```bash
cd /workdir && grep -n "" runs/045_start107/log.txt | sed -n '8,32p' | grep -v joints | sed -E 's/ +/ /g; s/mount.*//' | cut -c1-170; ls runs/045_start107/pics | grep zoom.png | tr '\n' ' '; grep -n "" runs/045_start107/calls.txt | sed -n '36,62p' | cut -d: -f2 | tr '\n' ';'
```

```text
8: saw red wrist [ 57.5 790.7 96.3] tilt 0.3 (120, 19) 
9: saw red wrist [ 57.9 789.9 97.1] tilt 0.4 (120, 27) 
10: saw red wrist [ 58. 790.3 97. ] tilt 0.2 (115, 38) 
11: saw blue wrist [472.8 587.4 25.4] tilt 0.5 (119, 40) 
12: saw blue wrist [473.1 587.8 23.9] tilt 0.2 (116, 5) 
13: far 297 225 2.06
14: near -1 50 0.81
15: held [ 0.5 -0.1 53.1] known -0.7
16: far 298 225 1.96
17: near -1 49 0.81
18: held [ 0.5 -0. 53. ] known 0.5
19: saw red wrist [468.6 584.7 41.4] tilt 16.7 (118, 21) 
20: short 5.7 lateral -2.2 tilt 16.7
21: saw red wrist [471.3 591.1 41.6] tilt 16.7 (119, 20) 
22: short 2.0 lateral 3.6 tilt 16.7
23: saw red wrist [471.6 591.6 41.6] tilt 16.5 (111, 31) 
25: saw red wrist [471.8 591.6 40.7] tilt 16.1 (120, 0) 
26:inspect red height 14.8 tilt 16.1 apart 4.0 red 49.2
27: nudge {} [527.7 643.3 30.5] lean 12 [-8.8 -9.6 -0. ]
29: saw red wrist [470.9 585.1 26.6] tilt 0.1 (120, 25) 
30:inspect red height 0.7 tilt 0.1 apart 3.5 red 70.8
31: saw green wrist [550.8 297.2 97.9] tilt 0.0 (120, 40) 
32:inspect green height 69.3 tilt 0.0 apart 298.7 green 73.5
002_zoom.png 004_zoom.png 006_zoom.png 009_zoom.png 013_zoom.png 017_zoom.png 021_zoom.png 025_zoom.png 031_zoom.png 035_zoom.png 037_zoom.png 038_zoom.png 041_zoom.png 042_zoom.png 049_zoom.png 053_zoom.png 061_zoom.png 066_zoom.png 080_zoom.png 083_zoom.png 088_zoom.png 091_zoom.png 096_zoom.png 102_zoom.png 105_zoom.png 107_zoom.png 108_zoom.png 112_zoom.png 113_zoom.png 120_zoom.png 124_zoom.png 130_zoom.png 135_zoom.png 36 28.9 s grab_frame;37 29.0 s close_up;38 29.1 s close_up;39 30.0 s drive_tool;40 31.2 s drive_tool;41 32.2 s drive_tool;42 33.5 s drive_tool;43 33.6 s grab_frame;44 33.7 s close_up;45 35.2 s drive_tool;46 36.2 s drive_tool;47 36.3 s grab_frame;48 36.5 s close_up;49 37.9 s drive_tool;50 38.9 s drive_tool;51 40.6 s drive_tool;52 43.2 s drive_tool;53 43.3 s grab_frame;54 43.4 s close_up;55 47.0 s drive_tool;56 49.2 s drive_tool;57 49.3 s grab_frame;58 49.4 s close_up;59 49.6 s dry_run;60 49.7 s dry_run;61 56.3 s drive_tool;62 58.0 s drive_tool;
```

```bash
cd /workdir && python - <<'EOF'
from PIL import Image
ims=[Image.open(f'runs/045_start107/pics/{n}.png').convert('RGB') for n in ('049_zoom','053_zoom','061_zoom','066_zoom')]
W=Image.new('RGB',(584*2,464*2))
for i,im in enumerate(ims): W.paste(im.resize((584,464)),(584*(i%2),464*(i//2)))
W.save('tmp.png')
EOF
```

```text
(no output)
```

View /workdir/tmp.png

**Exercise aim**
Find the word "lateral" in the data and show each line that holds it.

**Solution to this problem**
20: short 5.7 lateral -2.2 tilt 16.7
22: short 2.0 lateral 3.6 tilt 16.7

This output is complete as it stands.